Ocorre que, muitas (na maioria) vezes é o próprio empregador quem não concede o benefício da redução da jornada. Nestes casos, no imaginário do homem médio comum não há sentimento de justeza em relação à referida súmula, à medida que a energia de trabalho foi consumida sem a devida retribuição, e principalmente, sem qualquer ônus.

A decisão abaixo reproduzida merece endosso do Blog, pois restabelece o equilíbrio das obrigações no contrato de trabalho. Simplesmente, vedando o enriquecimento sem causa do empregador. 


Eis a notícia:


Aviso prévio sem redução legal é inválido

Em recente julgamento, a 5a Turma do TRT-MG acompanhou o voto do juiz convocado Rogério Valle Ferreira e decidiu manter a sentença que condenou a auto escola reclamada a pagar ao ex-empregado novo período de aviso prévio. Isso porque ficou comprovado no processo que o trabalhador cumpriu integralmente o período, sem a redução prevista no artigo 488, da CLT.

A reclamada não se conformou com a condenação, alegando que o próprio trabalhador optou pela não redução da jornada, já que recebia comissões por aula ministrada. A diminuição do horário de trabalho acarretaria uma diminuição em sua remuneração.
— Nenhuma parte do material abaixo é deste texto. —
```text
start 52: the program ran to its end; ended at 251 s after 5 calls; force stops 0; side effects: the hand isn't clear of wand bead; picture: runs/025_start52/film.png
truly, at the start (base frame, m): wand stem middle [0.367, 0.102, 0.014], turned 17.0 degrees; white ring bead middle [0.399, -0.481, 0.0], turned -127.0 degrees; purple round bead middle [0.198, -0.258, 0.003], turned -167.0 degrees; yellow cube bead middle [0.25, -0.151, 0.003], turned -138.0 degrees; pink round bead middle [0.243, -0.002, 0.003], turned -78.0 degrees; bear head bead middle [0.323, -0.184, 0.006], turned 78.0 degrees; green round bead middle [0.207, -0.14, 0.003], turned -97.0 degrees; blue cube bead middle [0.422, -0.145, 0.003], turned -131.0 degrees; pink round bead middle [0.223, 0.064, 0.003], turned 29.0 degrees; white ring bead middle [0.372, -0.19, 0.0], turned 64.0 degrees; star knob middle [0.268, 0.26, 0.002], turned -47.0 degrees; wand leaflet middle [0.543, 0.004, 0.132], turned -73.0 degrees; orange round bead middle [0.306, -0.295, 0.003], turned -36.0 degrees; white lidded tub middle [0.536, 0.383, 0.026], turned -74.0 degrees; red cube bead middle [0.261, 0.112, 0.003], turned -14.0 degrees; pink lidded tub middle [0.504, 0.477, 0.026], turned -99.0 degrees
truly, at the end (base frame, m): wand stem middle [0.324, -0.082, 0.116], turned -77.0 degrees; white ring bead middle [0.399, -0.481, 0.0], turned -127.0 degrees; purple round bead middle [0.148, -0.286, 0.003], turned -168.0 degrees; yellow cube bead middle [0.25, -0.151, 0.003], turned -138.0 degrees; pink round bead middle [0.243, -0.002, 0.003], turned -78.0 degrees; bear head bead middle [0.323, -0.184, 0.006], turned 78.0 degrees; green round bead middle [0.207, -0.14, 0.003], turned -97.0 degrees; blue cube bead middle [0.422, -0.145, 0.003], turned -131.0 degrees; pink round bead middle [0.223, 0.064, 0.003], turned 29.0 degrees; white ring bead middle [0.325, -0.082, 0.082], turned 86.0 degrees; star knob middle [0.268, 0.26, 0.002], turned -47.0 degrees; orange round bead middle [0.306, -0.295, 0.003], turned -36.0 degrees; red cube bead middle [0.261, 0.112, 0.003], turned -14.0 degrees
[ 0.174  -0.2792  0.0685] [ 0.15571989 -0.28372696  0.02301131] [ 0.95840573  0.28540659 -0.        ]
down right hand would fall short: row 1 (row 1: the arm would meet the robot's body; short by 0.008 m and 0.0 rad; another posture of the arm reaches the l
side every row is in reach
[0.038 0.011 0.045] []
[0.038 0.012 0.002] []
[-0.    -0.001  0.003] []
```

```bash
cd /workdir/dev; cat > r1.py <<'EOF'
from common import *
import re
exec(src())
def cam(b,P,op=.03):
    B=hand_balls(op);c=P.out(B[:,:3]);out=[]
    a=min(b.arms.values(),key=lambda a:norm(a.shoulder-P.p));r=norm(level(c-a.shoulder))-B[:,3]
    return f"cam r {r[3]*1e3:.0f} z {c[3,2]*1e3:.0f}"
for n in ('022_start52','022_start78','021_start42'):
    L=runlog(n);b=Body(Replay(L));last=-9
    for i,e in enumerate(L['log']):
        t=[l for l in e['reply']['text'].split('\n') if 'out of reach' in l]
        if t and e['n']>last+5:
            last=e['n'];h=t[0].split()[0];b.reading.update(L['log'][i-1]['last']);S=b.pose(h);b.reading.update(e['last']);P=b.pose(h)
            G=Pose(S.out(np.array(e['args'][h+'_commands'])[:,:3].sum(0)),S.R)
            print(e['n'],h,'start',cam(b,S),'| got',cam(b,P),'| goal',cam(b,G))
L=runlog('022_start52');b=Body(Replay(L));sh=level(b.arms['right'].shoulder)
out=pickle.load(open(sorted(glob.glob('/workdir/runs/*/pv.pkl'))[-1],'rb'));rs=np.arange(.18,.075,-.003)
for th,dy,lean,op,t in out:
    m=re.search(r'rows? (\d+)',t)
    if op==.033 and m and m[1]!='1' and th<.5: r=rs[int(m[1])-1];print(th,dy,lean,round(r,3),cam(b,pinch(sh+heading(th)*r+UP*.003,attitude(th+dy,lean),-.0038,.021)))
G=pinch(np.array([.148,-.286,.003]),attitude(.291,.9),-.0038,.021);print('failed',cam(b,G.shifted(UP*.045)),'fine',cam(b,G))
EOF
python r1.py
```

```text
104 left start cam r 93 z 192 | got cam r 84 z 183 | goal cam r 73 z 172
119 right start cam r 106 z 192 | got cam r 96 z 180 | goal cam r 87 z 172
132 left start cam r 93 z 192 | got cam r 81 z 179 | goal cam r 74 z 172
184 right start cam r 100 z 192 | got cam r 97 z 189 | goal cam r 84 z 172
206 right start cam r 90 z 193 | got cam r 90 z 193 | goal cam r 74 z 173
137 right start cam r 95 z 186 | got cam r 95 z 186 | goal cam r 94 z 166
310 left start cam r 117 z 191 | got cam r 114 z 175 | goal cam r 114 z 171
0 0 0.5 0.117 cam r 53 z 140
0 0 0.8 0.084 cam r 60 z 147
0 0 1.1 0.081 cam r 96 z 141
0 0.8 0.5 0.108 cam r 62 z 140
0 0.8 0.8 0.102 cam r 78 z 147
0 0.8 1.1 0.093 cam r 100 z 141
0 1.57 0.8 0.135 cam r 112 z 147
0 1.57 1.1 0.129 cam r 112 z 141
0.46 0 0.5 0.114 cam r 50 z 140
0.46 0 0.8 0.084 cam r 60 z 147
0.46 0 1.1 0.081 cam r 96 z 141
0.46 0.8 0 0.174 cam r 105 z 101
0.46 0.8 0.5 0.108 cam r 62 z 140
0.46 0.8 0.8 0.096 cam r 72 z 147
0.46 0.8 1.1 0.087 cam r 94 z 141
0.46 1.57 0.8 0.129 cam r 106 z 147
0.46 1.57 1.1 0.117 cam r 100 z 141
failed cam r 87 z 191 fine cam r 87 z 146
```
Por isso, ele não teve interesse em se valer da regra prevista na CLT. Mas, conforme esclareceu o relator, independente da forma de remuneração do empregado, o aviso prévio, na dispensa injusta, deve ser cumprido com a redução diária de duas horas ou de sete dias corridos não trabalhados, para que o trabalhador tenha tempo para buscar nova colocação no mercado.

“Não respeitada a previsão legal, frustra-se a finalidade do instituto, o que torna ineficaz e nulo o aviso prévio concedido, sendo-lhe devido novo pagamento a tal título” - concluiu o magistrado, mantendo a sentença, no que foi acompanhado pela Turma julgadora.